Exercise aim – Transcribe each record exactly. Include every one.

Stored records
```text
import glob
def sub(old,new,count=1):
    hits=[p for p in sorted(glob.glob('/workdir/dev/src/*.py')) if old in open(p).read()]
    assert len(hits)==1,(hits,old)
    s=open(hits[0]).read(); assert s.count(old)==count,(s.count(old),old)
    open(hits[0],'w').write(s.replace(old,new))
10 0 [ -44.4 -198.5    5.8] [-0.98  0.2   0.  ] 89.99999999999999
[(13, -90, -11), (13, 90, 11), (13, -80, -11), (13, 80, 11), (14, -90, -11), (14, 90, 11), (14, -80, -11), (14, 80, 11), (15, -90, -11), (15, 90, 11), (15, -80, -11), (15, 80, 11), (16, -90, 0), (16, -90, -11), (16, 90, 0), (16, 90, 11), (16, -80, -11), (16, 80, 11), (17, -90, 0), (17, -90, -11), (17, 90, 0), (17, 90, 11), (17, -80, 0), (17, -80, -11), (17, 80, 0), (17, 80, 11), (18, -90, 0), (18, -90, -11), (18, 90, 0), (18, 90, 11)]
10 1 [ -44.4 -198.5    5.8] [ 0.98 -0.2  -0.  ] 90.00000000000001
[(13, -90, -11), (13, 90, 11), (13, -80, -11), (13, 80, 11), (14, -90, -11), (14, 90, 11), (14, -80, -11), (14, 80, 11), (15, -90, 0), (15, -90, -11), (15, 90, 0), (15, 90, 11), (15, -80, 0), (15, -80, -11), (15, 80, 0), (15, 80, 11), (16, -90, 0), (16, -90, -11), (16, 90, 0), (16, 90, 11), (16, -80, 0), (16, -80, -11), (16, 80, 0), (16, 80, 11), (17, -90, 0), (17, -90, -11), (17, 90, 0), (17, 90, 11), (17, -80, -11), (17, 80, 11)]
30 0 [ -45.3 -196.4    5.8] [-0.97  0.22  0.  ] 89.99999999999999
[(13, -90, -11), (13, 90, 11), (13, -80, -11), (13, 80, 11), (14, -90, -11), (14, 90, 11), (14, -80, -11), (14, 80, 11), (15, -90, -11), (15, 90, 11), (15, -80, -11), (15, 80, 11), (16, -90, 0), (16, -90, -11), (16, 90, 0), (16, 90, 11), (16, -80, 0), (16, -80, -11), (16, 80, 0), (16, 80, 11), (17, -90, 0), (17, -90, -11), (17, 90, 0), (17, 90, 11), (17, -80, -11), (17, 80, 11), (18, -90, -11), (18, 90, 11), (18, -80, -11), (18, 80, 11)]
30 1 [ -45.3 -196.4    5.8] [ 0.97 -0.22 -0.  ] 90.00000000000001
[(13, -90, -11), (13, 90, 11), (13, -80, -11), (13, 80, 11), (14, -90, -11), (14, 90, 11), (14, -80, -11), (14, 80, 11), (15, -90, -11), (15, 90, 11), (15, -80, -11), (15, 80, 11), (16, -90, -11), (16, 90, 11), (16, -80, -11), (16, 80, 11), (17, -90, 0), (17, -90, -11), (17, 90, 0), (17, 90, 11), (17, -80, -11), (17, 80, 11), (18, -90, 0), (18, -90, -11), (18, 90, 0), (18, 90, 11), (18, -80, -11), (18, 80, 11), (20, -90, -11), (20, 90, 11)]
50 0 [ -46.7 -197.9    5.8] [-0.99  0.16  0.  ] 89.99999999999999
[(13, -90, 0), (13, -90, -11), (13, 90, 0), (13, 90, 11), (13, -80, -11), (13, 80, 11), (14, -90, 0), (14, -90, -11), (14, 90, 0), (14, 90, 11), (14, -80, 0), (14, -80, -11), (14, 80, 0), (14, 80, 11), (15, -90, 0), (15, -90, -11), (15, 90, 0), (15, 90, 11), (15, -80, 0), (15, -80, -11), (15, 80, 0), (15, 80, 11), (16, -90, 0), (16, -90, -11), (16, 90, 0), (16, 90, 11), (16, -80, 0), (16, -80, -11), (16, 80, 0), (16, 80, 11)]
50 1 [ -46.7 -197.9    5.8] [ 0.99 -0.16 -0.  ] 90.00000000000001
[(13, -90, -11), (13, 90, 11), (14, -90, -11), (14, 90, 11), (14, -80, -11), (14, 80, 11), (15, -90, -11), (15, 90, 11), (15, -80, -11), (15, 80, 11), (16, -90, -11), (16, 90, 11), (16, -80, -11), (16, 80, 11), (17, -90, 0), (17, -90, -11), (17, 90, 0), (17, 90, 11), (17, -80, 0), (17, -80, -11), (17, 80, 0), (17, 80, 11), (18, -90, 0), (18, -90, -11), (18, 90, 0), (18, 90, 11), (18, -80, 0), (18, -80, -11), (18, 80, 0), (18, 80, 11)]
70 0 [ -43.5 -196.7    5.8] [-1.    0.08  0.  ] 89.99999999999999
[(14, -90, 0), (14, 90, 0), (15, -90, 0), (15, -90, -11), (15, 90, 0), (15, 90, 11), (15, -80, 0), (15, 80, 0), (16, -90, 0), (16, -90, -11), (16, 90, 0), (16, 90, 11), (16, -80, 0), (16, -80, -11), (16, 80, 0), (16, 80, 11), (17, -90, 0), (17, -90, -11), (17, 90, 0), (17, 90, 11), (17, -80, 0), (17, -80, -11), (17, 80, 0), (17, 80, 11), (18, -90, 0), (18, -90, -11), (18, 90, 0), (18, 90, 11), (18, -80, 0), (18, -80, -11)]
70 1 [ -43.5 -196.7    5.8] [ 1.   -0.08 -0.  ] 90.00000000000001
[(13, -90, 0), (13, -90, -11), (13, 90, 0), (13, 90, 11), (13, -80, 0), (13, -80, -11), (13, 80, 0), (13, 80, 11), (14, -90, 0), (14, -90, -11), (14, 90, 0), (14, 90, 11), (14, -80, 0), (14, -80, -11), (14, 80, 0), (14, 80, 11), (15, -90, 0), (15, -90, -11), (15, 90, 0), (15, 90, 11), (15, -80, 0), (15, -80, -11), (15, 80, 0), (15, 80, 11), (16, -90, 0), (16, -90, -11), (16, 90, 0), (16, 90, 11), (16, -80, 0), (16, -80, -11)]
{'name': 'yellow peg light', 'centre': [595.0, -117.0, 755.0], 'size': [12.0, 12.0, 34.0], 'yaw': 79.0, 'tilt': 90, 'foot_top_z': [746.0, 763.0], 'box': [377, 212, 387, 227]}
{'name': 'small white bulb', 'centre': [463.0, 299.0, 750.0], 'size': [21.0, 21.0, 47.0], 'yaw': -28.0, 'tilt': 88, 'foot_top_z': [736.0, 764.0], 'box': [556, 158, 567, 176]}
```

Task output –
```text
import glob
def sub(old,new,count=1):
    hits=[p for p in sorted(glob.glob('/workdir/dev/src/*.py')) if old in open(p).read()]
    assert len(hits)==1,(hits,old)
    s=open(hits[0]).read(); assert s.count(old)==count,(s.count(old),old)
    open(hits[0],'w').write(s.replace(old,new))
10 0 [ -44.4 -198.5    5.8] [-0.98  0.2   0.  ] 89.99999999999999
[(13, -90, -11), (13, 90, 11), (13, -80, -11), (13, 80, 11), (14, -90, -11), (14, 90, 11), (14, -80, -11), (14, 80, 11), (15, -90, -11), (15, 90, 11), (15, -80, -11), (15, 80, 11), (16, -90, 0), (16, -90, -11), (16, 90, 0), (16, 90, 11), (16, -80, -11), (16, 80, 11), (17, -90, 0), (17, -90, -11), (17, 90, 0), (17, 90, 11), (17, -80, 0), (17, -80, -11), (17, 80, 0), (17, 80, 11), (18, -90, 0), (18, -90, -11), (18, 90, 0), (18, 90, 11)]
10 1 [ -44.4 -198.5    5.8] [ 0.98 -0.2  -0.  ] 90.00000000000001
[(13, -90, -11), (13, 90, 11), (13, -80, -11), (13, 80, 11), (14, -90, -11), (14, 90, 11), (14, -80, -11), (14, 80, 11), (15, -90, 0), (15, -90, -11), (15, 90, 0), (15, 90, 11), (15, -80, 0), (15, -80, -11), (15, 80, 0), (15, 80, 11), (16, -90, 0), (16, -90, -11), (16, 90, 0), (16, 90, 11), (16, -80, 0), (16, -80, -11), (16, 80, 0), (16, 80, 11), (17, -90, 0), (17, -90, -11), (17, 90, 0), (17, 90, 11), (17, -80, -11), (17, 80, 11)]
30 0 [ -45.3 -196.4    5.8] [-0.97  0.22  0.  ] 89.99999999999999
[(13, -90, -11), (13, 90, 11), (13, -80, -11), (13, 80, 11), (14, -90, -11), (14, 90, 11), (14, -80, -11), (14, 80, 11), (15, -90, -11), (15, 90, 11), (15, -80, -11), (15, 80, 11), (16, -90, 0), (16, -90, -11), (16, 90, 0), (16, 90, 11), (16, -80, 0), (16, -80, -11), (16, 80, 0), (16, 80, 11), (17, -90, 0), (17, -90, -11), (17, 90, 0), (17, 90, 11), (17, -80, -11), (17, 80, 11), (18, -90, -11), (18, 90, 11), (18, -80, -11), (18, 80, 11)]
30 1 [ -45.3 -196.4    5.8] [ 0.97 -0.22 -0.  ] 90.00000000000001
[(13, -90, -11), (13, 90, 11), (13, -80, -11), (13, 80, 11), (14, -90, -11), (14, 90, 11), (14, -80, -11), (14, 80, 11), (15, -90, -11), (15, 90, 11), (15, -80, -11), (15, 80, 11), (16, -90, -11), (16, 90, 11), (16, -80, -11), (16, 80, 11), (17, -90, 0), (17, -90, -11), (17, 90, 0), (17, 90, 11), (17, -80, -11), (17, 80, 11), (18, -90, 0), (18, -90, -11), (18, 90, 0), (18, 90, 11), (18, -80, -11), (18, 80, 11), (20, -90, -11), (20, 90, 11)]
50 0 [ -46.7 -197.9    5.8] [-0.99  0.16  0.  ] 89.99999999999999
[(13, -90, 0), (13, -90, -11), (13, 90, 0), (13, 90, 11), (13, -80, -11), (13, 80, 11), (14, -90, 0), (14, -90, -11), (14, 90, 0), (14, 90, 11), (14, -80, 0), (14, -80, -11), (14, 80, 0), (14, 80, 11), (15, -90, 0), (15, -90, -11), (15, 90, 0), (15, 90, 11), (15, -80, 0), (15, -80, -11), (15, 80, 0), (15, 80, 11), (16, -90, 0), (16, -90, -11), (16, 90, 0), (16, 90, 11), (16, -80, 0), (16, -80, -11), (16, 80, 0), (16, 80, 11)]
50 1 [ -46.7 -197.9    5.8] [ 0.99 -0.16 -0.  ] 90.00000000000001
[(13, -90, -11), (13, 90, 11), (14, -90, -11), (14, 90, 11), (14, -80, -11), (14, 80, 11), (15, -90, -11), (15, 90, 11), (15, -80, -11), (15, 80, 11), (16, -90, -11), (16, 90, 11), (16, -80, -11), (16, 80, 11), (17, -90, 0), (17, -90, -11), (17, 90, 0), (17, 90, 11), (17, -80, 0), (17, -80, -11), (17, 80, 0), (17, 80, 11), (18, -90, 0), (18, -90, -11), (18, 90, 0), (18, 90, 11), (18, -80, 0), (18, -80, -11), (18, 80, 0), (18, 80, 11)]
70 0 [ -43.5 -196.7    5.8] [-1.    0.08  0.  ] 89.99999999999999
[(14, -90, 0), (14, 90, 0), (15, -90, 0), (15, -90, -11), (15, 90, 0), (15, 90, 11), (15, -80, 0), (15, 80, 0), (16, -90, 0), (16, -90, -11), (16, 90, 0), (16, 90, 11), (16, -80, 0), (16, -80, -11), (16, 80, 0), (16, 80, 11), (17, -90, 0), (17, -90, -11), (17, 90, 0), (17, 90, 11), (17, -80, 0), (17, -80, -11), (17, 80, 0), (17, 80, 11), (18, -90, 0), (18, -90, -11), (18, 90, 0), (18, 90, 11), (18, -80, 0), (18, -80, -11)]
70 1 [ -43.5 -196.7    5.8] [ 1.   -0.08 -0.  ] 90.00000000000001
[(13, -90, 0), (13, -90, -11), (13, 90, 0), (13, 90, 11), (13, -80, 0), (13, -80, -11), (13, 80, 0), (13, 80, 11), (14, -90, 0), (14, -90, -11), (14, 90, 0), (14, 90, 11), (14, -80, 0), (14, -80, -11), (14, 80, 0), (14, 80, 11), (15, -90, 0), (15, -90, -11), (15, 90, 0), (15, 90, 11), (15, -80, 0), (15, -80, -11), (15, 80, 0), (15, 80, 11), (16, -90, 0), (16, -90, -11), (16, 90, 0), (16, 90, 11), (16, -80, 0), (16, -80, -11)]
{'name': 'yellow peg light', 'centre': [595.0, -117.0, 755.0], 'size': [12.0, 12.0, 34.0], 'yaw': 79.0, 'tilt': 90, 'foot_top_z': [746.0, 763.0], 'box': [377, 212, 387, 227]}
{'name': 'small white bulb', 'centre': [463.0, 299.0, 750.0], 'size': [21.0, 21.0, 47.0], 'yaw': -28.0, 'tilt': 88, 'foot_top_z': [736.0, 764.0], 'box': [556, 158, 567, 176]}
```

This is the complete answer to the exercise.